We can become engineers by completing the certification process required by our states’ licensing boards, but until then we’re no more entitled to represent ourselves as engineers than as lawyers, pharmacists, or doctors.

There’s a good reason for this. We’re willing to entrust otherwise-anonymous doctors with our health solely on the hard-earned reputation of the medical profession. Similarly, we outsource the safety of our cars, homes, and water treatment plants to the training and good judgment of professional engineers. Poaching their title — but not their qualification process or professional code — risks public confidence and undermines the trust society has placed in them.

Put another way, if you knew an airplane was designed by a software developer, would you fly on it? Maybe it’s perfectly safe: just a python-loving aerospace veteran waxing nostalgic from the safe vantage of a second career. But from the outside, there’s no way to tell.

So call us developers, programmers, or my recent favorite: “technology designers.” But we’re not engineers.

The four years of school, four more of supervised practice, all-day exam, and professional recommendations it takes to become an engineer may seem like an eternity in the breathless world of tech. But programs aren’t airplanes, either, and there’s every reason to believe in a happy middle ground. Yes. Rather than borrowing our legitimacy from another profession, we could strive to develop independent qualifications and an unimpeachable reputation of our own.

By upholding professional ethics, unifying our licensing practices, and delivering reputable work, programmers can work to earn the same public trust we accord to engineers.
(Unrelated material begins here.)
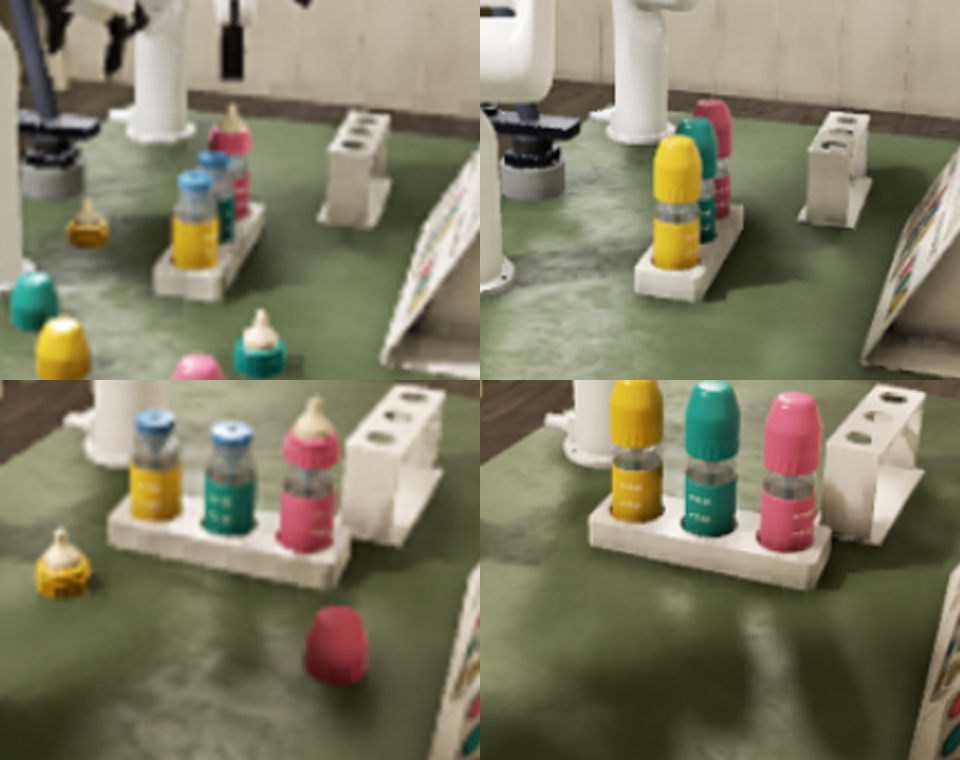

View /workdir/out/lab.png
Every product we build and every feature we deliver is an opportunity to build an iota of confidence. But we must be consistent: just as lapses at Bhopal stain the credibility of an entire discipline, each security lapse or breach of our users’ trust means a big step back for us all.

No matter what titles HR gives us, representing ourselves as engineers serves neither profession. Borrowed labels won’t buy us trust. But through our example, diligence, and the pursuit of the public good, we can earn it.